Sketch compression

Abstract

In the rapidly evolving field of digital art and animation, traditional sketching techniques often rely on pixel-based methods, leading to less meaningful representations. This dissertation aims to transform this paradigm by rigorously investigating the efficacy of autoencoders for vector sketch compression. We conducted experiments using two distinct neural network architectures: Long Short-Term Memory (LSTM) and Transformer-based autoencoders. The Transformer model, which has significantly impacted the field of sequence-to-sequence tasks, especially in natural language processing, serves as a focal point of our study.
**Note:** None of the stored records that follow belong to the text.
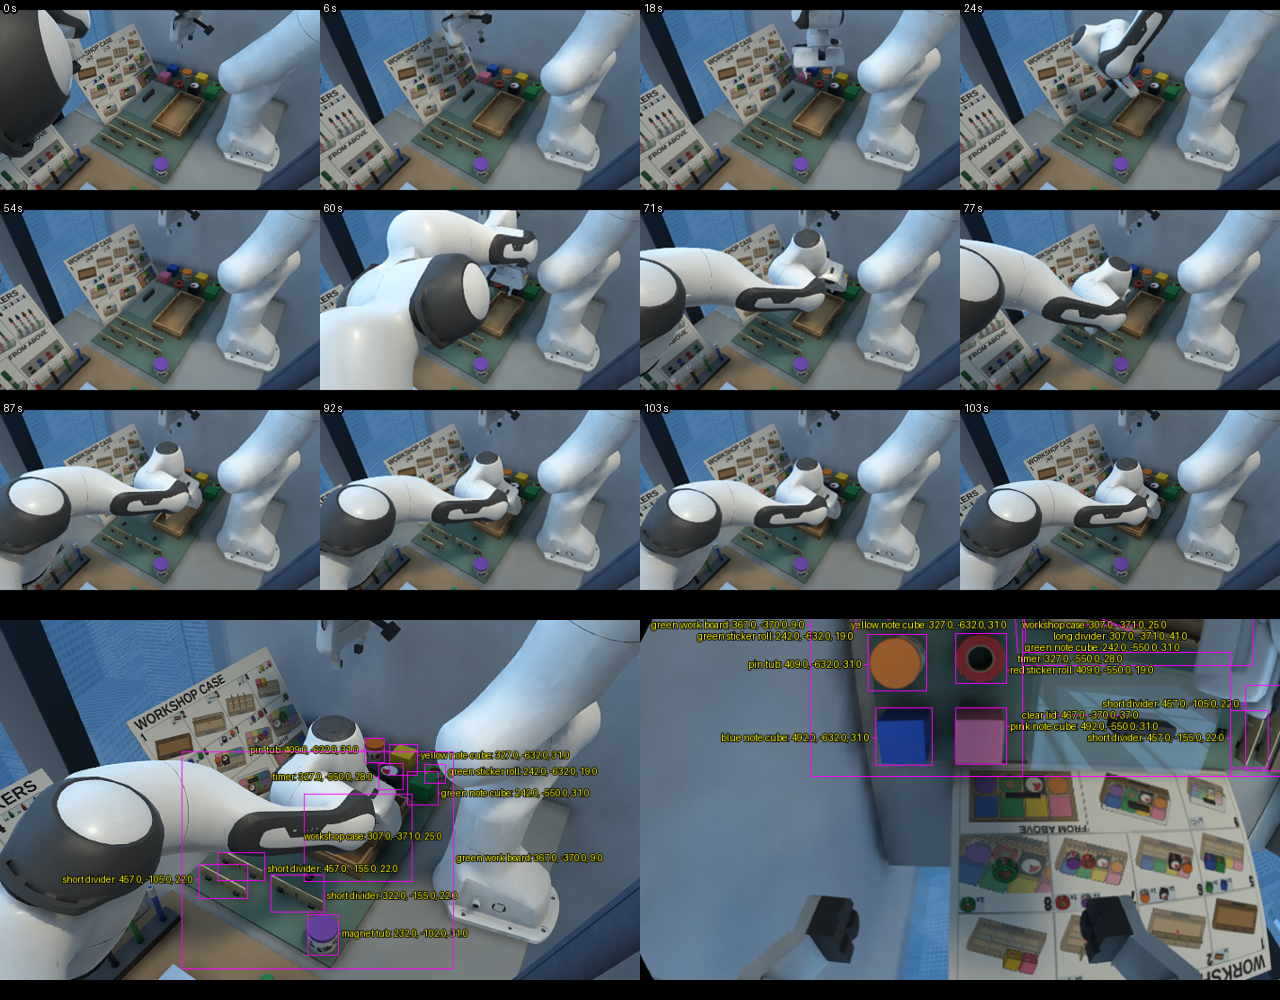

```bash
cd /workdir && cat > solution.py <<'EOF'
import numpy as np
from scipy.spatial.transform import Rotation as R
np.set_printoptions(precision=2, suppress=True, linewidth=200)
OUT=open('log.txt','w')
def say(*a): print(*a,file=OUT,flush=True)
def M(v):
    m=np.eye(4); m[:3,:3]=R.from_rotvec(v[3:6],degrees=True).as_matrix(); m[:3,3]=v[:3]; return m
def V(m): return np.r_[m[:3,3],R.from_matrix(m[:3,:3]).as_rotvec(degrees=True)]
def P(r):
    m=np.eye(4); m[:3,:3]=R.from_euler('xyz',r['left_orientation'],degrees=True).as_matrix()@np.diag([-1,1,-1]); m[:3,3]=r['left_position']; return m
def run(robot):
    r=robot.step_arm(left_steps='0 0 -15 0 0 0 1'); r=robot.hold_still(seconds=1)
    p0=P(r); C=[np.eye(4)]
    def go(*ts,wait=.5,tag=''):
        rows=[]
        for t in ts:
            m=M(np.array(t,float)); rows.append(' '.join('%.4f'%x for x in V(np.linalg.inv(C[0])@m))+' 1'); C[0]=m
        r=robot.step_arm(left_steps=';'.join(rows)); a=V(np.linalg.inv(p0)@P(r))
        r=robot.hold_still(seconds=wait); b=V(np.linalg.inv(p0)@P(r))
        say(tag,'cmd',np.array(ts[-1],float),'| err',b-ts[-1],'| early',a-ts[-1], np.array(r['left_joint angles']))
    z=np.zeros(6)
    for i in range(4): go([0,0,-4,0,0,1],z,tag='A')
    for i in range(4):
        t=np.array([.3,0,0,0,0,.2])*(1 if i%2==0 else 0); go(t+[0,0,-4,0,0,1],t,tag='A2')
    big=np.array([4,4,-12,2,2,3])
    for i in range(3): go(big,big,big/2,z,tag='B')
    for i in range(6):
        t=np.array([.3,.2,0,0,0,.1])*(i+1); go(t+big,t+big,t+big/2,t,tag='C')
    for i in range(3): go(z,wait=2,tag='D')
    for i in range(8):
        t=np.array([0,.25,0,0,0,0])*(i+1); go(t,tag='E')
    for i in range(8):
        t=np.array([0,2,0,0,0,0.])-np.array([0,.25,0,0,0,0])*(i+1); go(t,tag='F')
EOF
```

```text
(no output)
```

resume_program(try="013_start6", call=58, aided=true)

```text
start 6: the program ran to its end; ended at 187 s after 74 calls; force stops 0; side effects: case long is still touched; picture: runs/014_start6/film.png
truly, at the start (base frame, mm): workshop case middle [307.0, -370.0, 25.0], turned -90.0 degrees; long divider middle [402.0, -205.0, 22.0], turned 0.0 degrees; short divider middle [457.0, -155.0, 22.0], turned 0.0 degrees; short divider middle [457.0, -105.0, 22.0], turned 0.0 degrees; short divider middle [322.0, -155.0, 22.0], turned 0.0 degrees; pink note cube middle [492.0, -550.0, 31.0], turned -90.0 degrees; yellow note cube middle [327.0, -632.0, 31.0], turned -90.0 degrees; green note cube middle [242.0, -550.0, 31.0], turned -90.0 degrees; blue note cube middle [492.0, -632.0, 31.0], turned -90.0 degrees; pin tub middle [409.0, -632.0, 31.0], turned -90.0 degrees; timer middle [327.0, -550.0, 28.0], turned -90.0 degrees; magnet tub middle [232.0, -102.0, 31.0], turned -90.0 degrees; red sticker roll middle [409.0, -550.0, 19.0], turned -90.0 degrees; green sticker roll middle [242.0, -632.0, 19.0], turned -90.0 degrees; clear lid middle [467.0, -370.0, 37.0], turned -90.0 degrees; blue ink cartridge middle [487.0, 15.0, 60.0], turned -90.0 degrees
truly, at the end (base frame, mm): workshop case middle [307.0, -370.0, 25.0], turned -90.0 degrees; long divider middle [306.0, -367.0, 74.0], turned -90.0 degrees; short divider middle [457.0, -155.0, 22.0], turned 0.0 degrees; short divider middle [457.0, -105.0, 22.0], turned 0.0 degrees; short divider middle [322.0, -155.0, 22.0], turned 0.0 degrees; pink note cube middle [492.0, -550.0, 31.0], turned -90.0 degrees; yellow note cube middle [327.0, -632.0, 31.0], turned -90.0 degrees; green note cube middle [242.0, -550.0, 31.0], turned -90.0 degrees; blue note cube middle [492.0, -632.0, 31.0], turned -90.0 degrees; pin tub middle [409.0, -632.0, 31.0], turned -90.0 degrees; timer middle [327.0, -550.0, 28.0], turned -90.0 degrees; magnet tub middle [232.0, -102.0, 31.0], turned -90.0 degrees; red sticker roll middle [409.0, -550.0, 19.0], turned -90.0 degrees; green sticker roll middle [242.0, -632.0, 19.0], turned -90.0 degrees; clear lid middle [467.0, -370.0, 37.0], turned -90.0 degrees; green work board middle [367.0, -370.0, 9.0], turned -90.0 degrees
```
Our experiment aims to answer a compelling question: Can these impressive results be replicated in the domain of vector sketch compression? The answer is a resounding yes. The Transformer model not only excelled in reconstructing sketches but also simplified the strokes and enhanced the overall quality of the sketch, achieving an impressive 85.03% classification accuracy. The LSTM model, known for its ability to capture temporal dependencies, served as our baseline, achieving a classification accuracy of 56.139% on a pre-trained classifier. Our findings strongly advocate for the adoption of Transformer-based models in vector sketch compression, offering a more compact and semantically rich representation. The LSTM model’s respectable performance also suggests its potential utility in less complex scenarios. Overall, this study opens new avenues for research in digital art, particularly in optimizing Transformer architectures for sketch compression.